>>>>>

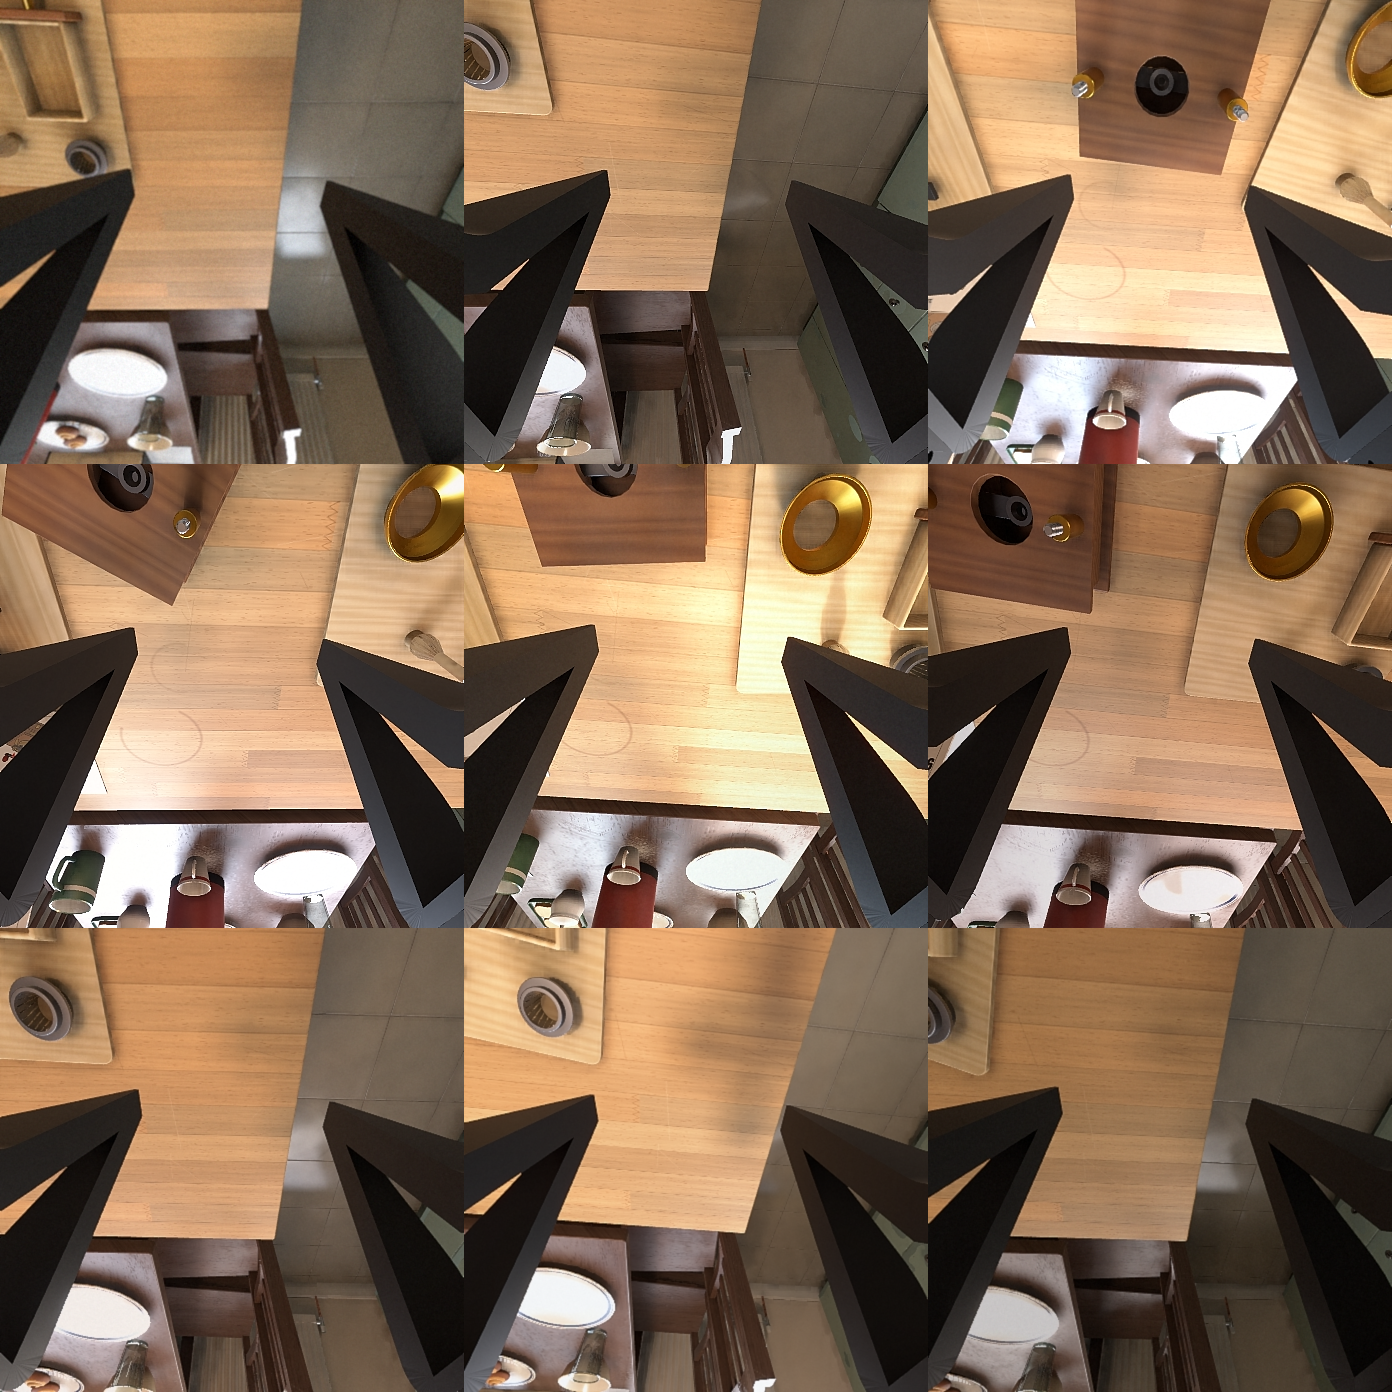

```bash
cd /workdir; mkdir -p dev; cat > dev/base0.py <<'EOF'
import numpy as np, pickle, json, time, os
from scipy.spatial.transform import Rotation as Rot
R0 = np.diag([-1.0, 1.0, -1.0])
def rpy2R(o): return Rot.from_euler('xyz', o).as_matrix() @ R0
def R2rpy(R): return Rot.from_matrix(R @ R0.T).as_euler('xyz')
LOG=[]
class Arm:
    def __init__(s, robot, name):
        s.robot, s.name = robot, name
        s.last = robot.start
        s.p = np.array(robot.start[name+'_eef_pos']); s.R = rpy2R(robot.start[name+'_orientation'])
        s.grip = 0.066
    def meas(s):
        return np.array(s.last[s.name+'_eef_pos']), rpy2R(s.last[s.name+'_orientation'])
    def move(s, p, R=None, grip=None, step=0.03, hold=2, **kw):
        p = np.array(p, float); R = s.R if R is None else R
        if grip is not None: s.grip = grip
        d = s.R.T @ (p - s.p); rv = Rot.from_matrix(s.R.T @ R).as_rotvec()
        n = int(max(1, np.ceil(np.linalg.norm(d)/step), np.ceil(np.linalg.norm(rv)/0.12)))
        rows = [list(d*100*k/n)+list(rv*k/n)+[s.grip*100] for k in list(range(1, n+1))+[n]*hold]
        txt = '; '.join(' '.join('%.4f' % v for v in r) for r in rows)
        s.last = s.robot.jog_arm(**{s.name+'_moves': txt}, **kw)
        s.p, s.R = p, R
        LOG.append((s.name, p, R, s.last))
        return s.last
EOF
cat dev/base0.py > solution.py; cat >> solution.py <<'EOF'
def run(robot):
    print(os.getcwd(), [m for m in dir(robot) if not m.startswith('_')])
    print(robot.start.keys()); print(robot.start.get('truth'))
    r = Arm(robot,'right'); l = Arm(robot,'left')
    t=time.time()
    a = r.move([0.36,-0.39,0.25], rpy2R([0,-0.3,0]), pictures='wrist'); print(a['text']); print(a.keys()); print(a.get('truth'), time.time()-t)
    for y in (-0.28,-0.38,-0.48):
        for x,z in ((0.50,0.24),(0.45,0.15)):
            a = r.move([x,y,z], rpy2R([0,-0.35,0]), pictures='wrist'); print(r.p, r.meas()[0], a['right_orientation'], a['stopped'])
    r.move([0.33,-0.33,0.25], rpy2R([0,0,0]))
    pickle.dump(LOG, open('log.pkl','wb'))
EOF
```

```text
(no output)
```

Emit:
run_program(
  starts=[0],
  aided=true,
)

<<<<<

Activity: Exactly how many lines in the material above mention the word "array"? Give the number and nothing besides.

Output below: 3